Based upon a true story that stunned the world, M. Butterfly opens in the cramped prison cell where diplomat Rene Gallimard is being held captive by the French government – and by his own illusions. In the darkness of his cell he recalls a time when desire seemed to give him wings. A time when Song Liling, the beautiful Chinese diva, touched him with a love as vivid, as seductive – and as elusive – as a butterfly.

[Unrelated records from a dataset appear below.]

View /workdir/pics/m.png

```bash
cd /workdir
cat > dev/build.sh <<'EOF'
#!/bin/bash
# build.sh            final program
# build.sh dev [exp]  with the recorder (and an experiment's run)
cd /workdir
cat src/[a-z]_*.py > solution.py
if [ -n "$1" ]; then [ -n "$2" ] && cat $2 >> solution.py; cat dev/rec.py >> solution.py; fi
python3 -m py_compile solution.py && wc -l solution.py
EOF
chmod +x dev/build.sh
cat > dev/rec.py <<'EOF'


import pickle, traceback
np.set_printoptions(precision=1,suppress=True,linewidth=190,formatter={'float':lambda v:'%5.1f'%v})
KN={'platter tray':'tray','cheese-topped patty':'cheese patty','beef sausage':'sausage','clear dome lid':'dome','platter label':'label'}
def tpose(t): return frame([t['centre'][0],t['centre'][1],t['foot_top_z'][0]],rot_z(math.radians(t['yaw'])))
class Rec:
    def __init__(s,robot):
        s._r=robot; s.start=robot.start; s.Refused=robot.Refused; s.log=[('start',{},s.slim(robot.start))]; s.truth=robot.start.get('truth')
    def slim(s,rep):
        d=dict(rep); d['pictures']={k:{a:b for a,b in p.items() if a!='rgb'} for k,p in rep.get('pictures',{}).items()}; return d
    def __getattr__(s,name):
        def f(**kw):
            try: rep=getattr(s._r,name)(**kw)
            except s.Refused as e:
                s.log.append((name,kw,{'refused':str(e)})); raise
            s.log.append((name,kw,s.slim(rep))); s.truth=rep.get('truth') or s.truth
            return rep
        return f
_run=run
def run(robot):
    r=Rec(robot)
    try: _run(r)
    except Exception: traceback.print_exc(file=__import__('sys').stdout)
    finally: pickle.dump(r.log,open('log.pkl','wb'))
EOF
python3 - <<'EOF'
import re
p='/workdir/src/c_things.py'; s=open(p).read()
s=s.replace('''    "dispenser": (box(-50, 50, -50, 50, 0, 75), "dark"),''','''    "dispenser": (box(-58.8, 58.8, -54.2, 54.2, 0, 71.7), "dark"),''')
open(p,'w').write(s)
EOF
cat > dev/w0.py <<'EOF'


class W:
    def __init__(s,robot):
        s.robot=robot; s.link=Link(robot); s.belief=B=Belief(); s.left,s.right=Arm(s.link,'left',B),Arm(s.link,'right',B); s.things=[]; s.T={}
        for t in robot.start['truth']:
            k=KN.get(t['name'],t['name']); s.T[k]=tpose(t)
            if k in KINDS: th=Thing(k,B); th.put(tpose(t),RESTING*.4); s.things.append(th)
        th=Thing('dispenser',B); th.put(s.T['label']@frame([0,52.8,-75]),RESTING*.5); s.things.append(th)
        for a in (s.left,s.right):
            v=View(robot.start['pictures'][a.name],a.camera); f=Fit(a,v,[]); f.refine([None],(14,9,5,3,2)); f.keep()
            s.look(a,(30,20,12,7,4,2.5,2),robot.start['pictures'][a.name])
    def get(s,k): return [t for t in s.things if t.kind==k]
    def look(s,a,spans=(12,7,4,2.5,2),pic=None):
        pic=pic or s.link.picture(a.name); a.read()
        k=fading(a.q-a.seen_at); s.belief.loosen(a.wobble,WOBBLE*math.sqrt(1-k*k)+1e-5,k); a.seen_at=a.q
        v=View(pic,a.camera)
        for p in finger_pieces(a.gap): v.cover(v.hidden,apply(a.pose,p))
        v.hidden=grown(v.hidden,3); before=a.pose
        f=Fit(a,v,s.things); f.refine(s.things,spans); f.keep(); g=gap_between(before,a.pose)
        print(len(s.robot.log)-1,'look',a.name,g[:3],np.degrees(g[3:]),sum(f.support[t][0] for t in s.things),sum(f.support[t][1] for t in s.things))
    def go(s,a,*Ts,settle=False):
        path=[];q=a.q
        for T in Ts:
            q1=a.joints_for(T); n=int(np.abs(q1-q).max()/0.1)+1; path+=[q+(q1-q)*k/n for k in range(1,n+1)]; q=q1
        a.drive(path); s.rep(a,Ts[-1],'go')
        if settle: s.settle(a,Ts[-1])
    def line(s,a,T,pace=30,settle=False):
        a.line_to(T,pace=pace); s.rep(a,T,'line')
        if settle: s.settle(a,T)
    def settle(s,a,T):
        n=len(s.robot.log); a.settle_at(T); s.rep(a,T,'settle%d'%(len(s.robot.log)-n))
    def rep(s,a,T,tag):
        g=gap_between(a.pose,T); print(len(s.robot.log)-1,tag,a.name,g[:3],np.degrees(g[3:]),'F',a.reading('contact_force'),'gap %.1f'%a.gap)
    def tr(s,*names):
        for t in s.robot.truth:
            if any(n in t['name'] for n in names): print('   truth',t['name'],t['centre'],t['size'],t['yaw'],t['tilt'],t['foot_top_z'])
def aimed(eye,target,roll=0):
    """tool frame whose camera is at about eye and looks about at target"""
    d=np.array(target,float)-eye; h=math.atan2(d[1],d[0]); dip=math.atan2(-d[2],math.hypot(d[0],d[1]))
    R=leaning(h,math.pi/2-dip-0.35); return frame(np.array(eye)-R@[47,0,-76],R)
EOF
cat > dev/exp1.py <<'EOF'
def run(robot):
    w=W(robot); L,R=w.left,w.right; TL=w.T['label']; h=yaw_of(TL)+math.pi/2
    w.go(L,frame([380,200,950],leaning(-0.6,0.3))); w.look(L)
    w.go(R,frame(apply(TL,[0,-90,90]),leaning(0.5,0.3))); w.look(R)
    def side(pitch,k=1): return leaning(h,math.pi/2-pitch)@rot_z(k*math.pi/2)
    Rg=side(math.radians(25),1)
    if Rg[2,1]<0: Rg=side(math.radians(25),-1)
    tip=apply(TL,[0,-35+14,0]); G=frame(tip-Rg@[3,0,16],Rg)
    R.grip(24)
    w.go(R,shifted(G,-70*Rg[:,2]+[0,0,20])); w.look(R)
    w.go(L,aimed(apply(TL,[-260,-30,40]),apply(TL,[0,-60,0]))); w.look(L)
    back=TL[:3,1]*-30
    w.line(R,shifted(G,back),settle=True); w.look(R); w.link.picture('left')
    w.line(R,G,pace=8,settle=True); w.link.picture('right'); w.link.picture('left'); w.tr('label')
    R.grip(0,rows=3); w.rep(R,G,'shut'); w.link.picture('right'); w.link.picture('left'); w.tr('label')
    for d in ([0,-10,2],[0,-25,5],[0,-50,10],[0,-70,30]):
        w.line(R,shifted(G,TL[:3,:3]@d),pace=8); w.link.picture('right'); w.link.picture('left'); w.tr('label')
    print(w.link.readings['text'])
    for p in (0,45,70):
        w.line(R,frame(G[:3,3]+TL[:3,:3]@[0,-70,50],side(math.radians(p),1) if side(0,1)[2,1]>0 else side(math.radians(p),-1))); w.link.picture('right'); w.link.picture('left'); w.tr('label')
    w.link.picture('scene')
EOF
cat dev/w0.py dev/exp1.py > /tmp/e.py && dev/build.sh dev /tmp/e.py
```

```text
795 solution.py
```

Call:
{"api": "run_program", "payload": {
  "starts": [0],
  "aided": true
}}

How could he have know, then, that his ideal woman was, in fact, a spy for the Chinese government – and a man disguised as a woman? In a series of flashbacks, the diplomat relives the 20-year affair from the temptation to the seduction, from its consummation to the scandal that ultimately consumed them both. But, at the end, there can only be one answer: For whether or not Gallimard’s passion was a flight of fancy, it has touched off the most vigorous emotions of his life.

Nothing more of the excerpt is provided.